We were working for Chemonics International, USAID's largest private contractor. A few weeks earlier, USAID had given Chemonics an urgent assignment: to create tens of thousands of jobs in remote southern Afghanistan. Our target area was Helmand province, which was both an oasis of relative calm in the heart of the Taliban resistance and the foremost drug-producing region in the country. The Afghan government had promised to eradicate the opium poppy fields of Helmand this year. USAID had promised to create enough temporary, cash-paying work to cushion the economic damage. Chemonics had promised to make it happen with eighteen million dollars.
Of course, all that money was in Washington, and we weren't sure how we were going to get it to Helmand.
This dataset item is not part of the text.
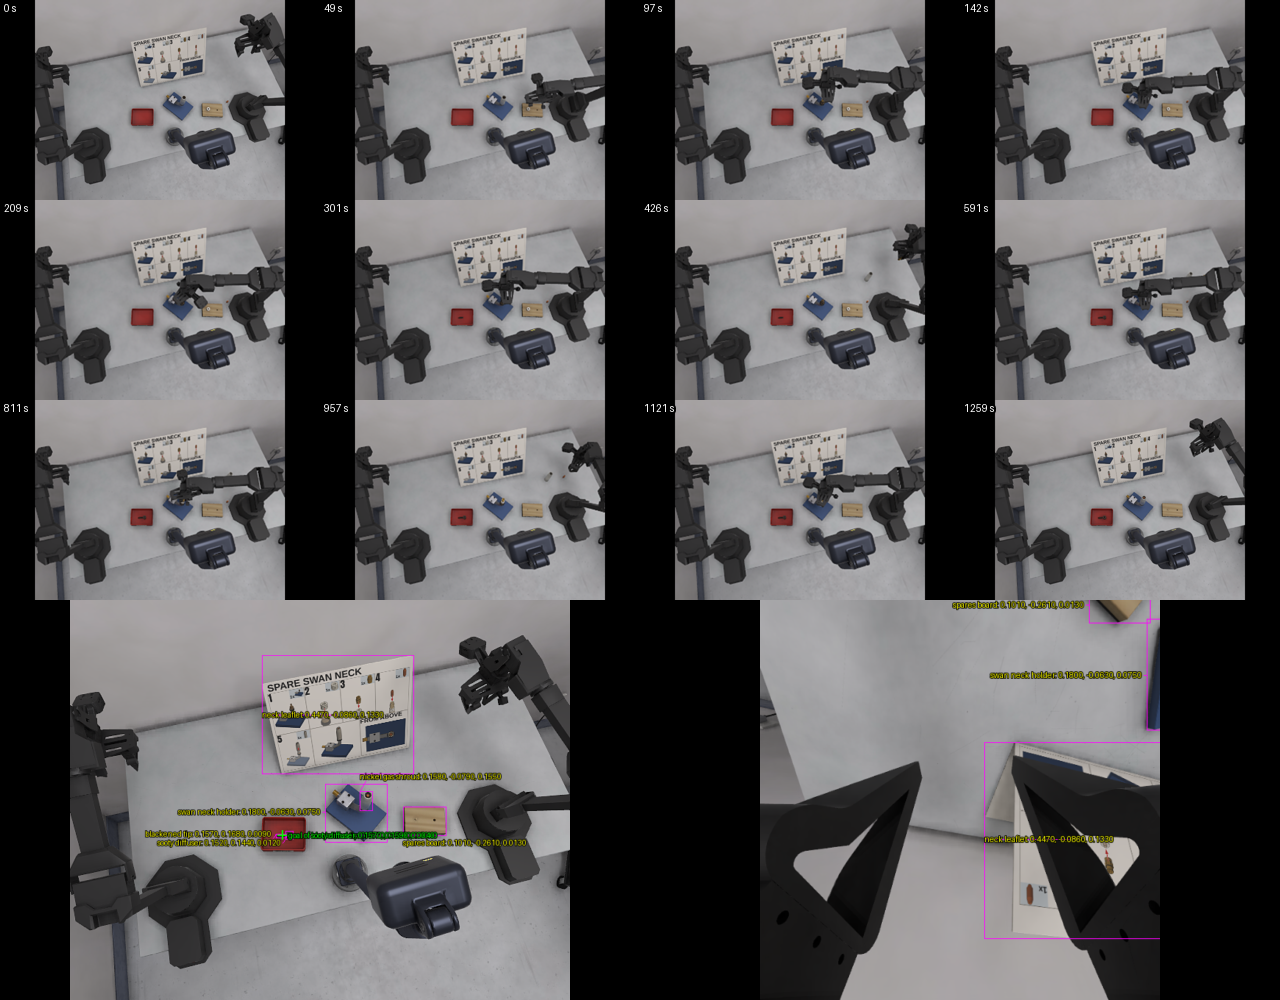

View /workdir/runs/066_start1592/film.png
There were no banks in Lashkargah, the provincial capital. We had no staff yet, no reliable phone or Internet connections, no radios or project vehicles. All we had was the start-up Go Team, an all-star ensemble of the most relevant experts from Chemonics headquarters. Plus me.
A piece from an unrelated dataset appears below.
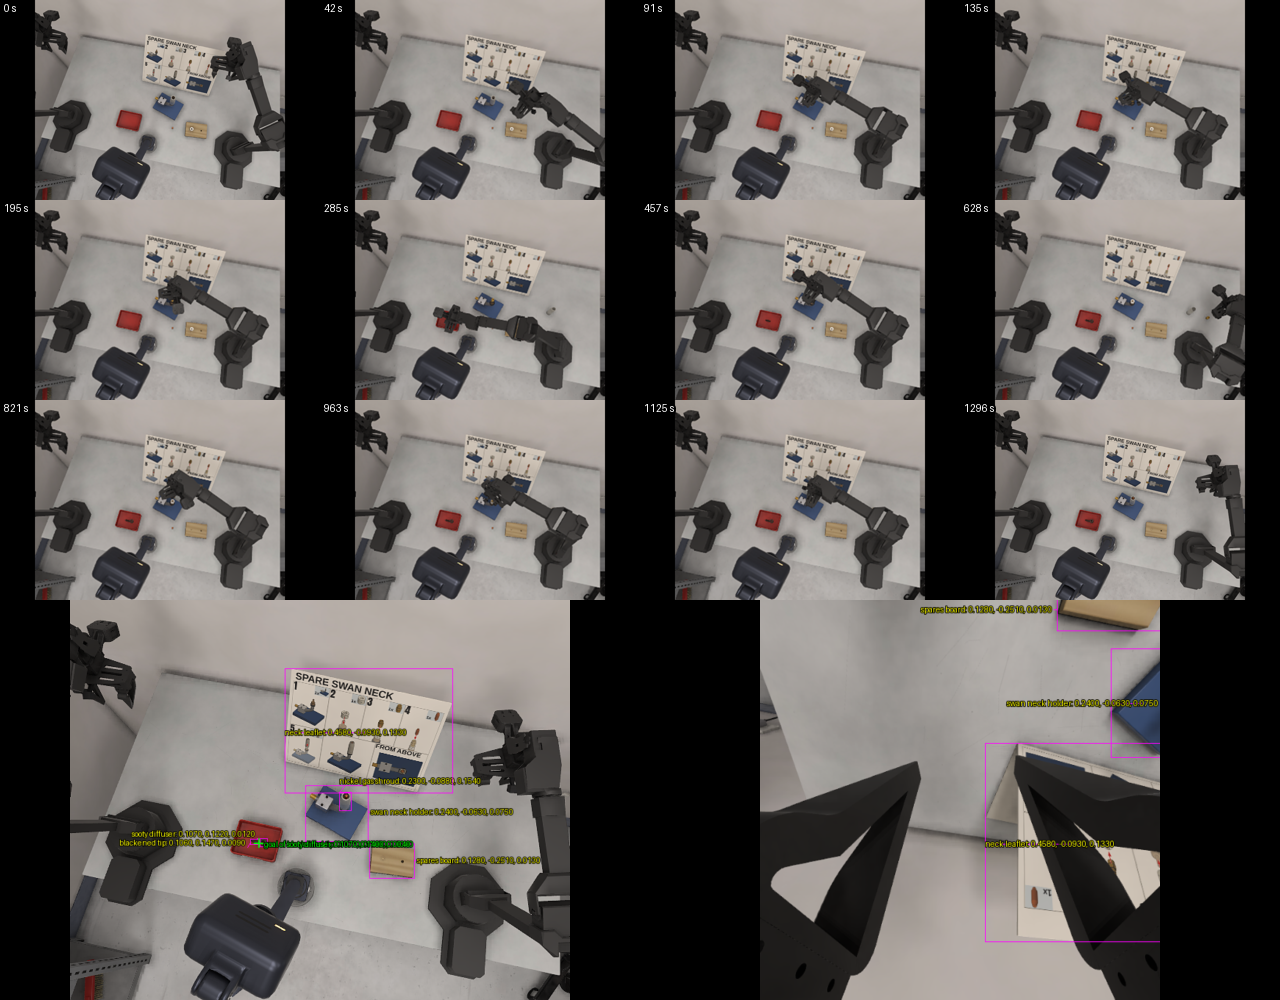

I had been working with Chemonics for a year and a half, helping to "backstop" its existing Afghan agriculture projects. That is, I provided administrative support from the Washington office: getting visas for our consultants, buying plane tickets, handling the USAID paperwork. I had flown out to Afghanistan a couple of times, but those trips didn't really qualify me to help launch a project deep in Taliban country. What they did give me was the Afghanistan bug. I was captivated by the arid, serrated mountains and green valleys, the ruins left by foreign armies from Genghis Khan to Gorbachev, the generosity and resilience of my Afghan friends. I made sure my bosses knew that I would take any Afghan field assignment--even a one-year assignment to a dusty provincial center that made Kabul look like a cosmopolitan paradise.
As it turned out, my most important qualification was the willingness to stay longer than Christmas. We were launching this project on unusually short notice and the all-star team all wanted to be home for the holidays. The only other member of the start-up group who was in for the long haul was our government liaison, Yaqub Roshan, an affable Afghan-American with a vaguely defined job. If Chemonics couldn't replace Ray and the other Go Team members in the next few weeks, by Christmas Day it would just be Yaqub and me.
I was nervous--but mostly about my own ability to do the job. I had no idea I would end up as the de facto second-in-command, or that our project would succeed beyond our wildest dreams, employing thousands of men in some of the farthest corners of Helmand province. The Afghan friends who would make it happen--Habibullah, Khair, Raz, Ehsan, and dozens of others who would join us to struggle against problems both petty and lethal--were still strangers to me. And I didn't really understand that our success might make us a target. That night, as I followed Ray through the alleys of Lashkargah, I believed him when he said we shouldn't be afraid. Like him, I was more preoccupied with the seemingly impossible goal that had brought us to Helmand.